Anthropic Co-Founder Says AI Shouldn’t Be Controlled Only by Tech Companies

Anthropic co-founder Chris Olah warned that AI development cannot be left solely to technology companies and called for greater oversight from governments, religious institutions, and civil society.

By Samantha Reed Edited by Maria Konash Published:
Anthropic Co-Founder Says AI Shouldn’t Be Controlled Only by Tech Companies
Anthropic co-founder Chris Olah called for broader oversight of AI development at a Vatican event.
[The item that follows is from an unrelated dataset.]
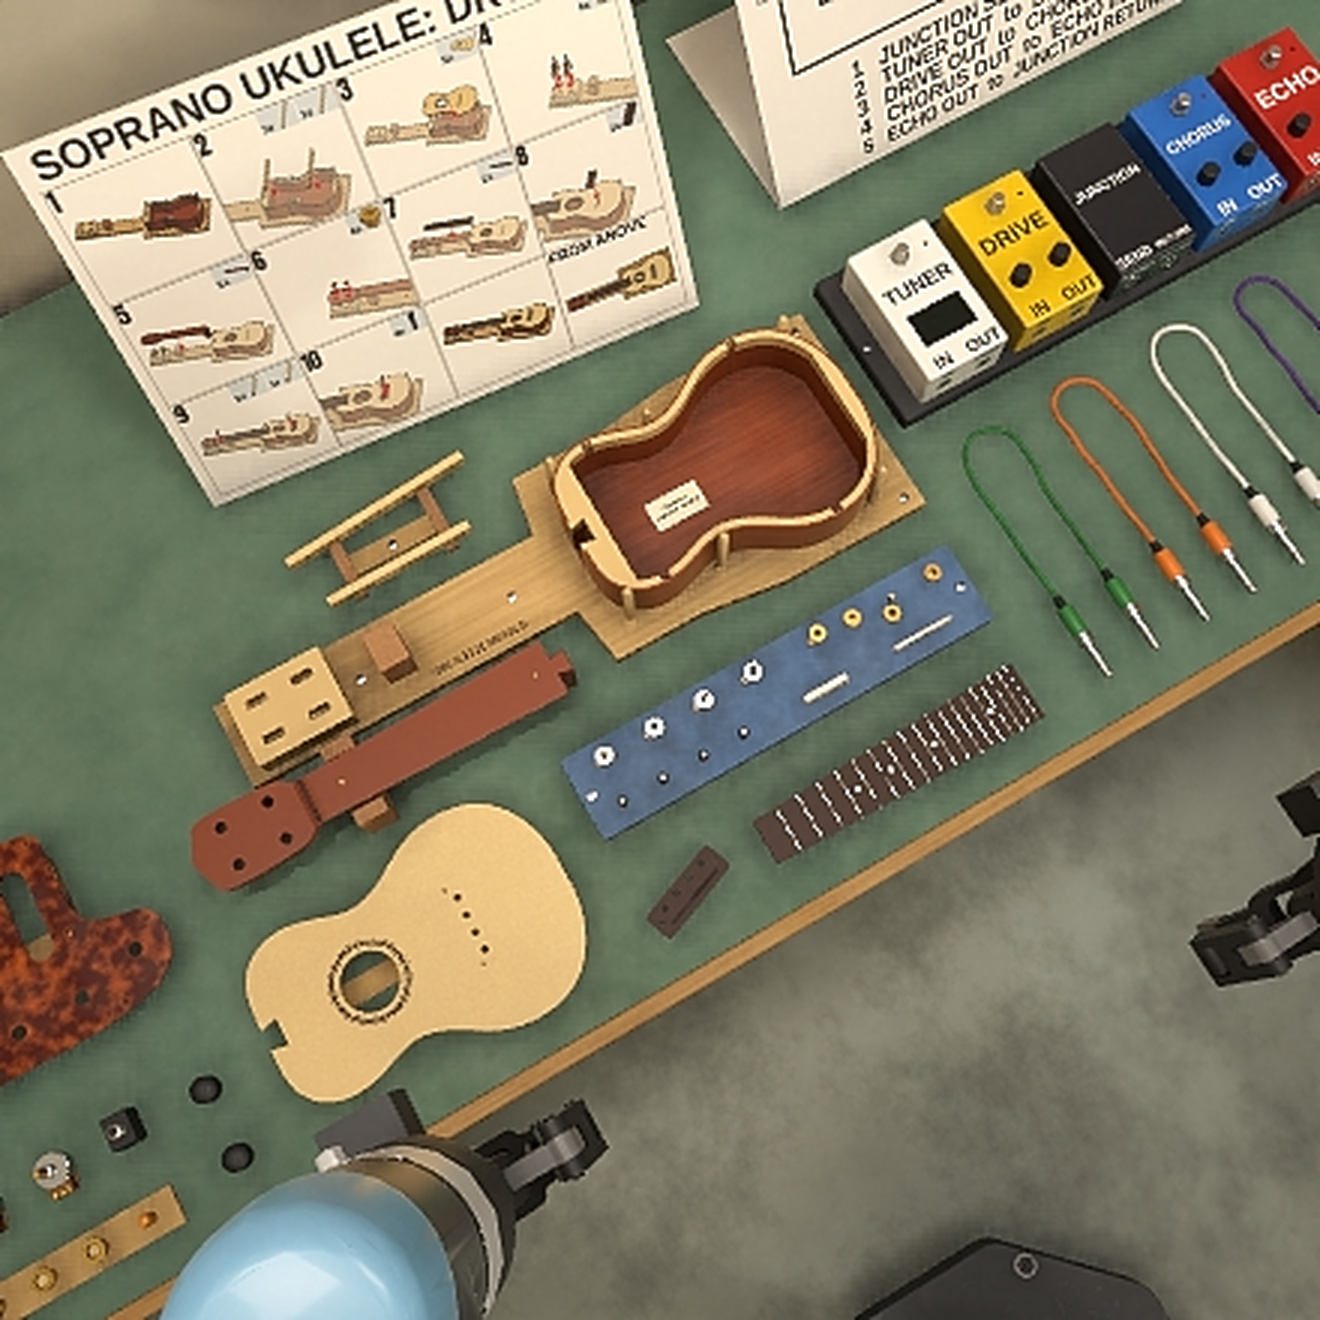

Image: Xavier Coiffic / Unsplash

Chris Olah warned that artificial intelligence development should not be controlled exclusively by technology companies, calling for stronger oversight from governments, religious institutions, and civil society groups.

Olah made the remarks during a Vatican event presenting the first AI-focused encyclical from Pope Leo XIV, where he appeared alongside the pope to discuss the societal impact of advanced AI systems.

The Anthropic co-founder said there was a “real possibility” that AI could displace human labor at massive scale and argued that supporting displaced workers would become “a moral imperative of historic proportions.”

AI Labs Face Conflicting Incentives

Olah said frontier AI companies operate under strong commercial and geopolitical pressures that may conflict with broader societal interests.

“Every frontier AI lab operates inside a set of incentives and constraints that can sometimes conflict with doing the right thing,” he said.

He argued that even well-intentioned researchers remain shaped by competitive dynamics, making external scrutiny increasingly important as AI systems become more powerful.

According to Olah, ethical questions surrounding AI extend far beyond engineering challenges and require participation from critics, policymakers, philosophers, and public institutions.

Vatican Expands Focus on AI Ethics

The event marked another step in the Vatican’s growing involvement in debates around artificial intelligence governance and ethics.

The Catholic Church has increasingly positioned itself as a moral voice on emerging technologies, particularly around automation, human dignity, surveillance, and economic disruption.

Olah welcomed the Church’s involvement, saying the questions raised by AI were “bigger than the AI research community.” He specifically highlighted three urgent concerns: large-scale job displacement, unequal global access to AI benefits, and the growing difficulty of interpreting advanced AI system behavior.

Anthropic Continues Emphasis on AI Safety

Anthropic has become one of the most vocal frontier AI companies around AI safety, governance, and deployment restrictions.

The company previously clashed with the administration of Donald Trump over military-related AI guardrails, particularly restrictions tied to autonomous weapons targeting and domestic surveillance applications.

Anthropic’s broader positioning has focused heavily on responsible AI deployment, interpretability research, and controlled access to high-risk systems such as its cybersecurity-focused Claude Mythos Preview model.

The company has also recently expanded enterprise adoption efforts through partnerships with firms including PwC and KPMG while continuing to publicly advocate for stronger governance frameworks around advanced AI systems.

Global AI Governance Debate Intensifies

Olah’s remarks arrive as governments, regulators, and AI companies increasingly debate how much oversight should exist around frontier AI development.

Companies including OpenAI have publicly supported the creation of international AI governance structures modeled after nuclear oversight organizations such as the International Atomic Energy Agency.

At the same time, concerns continue growing around labor disruption, concentration of AI power among a small number of companies and countries, and the difficulty of understanding increasingly autonomous AI systems.

Olah warned that AI development remains heavily concentrated in a small number of wealthy nations and questioned how the benefits of the technology could be distributed more globally.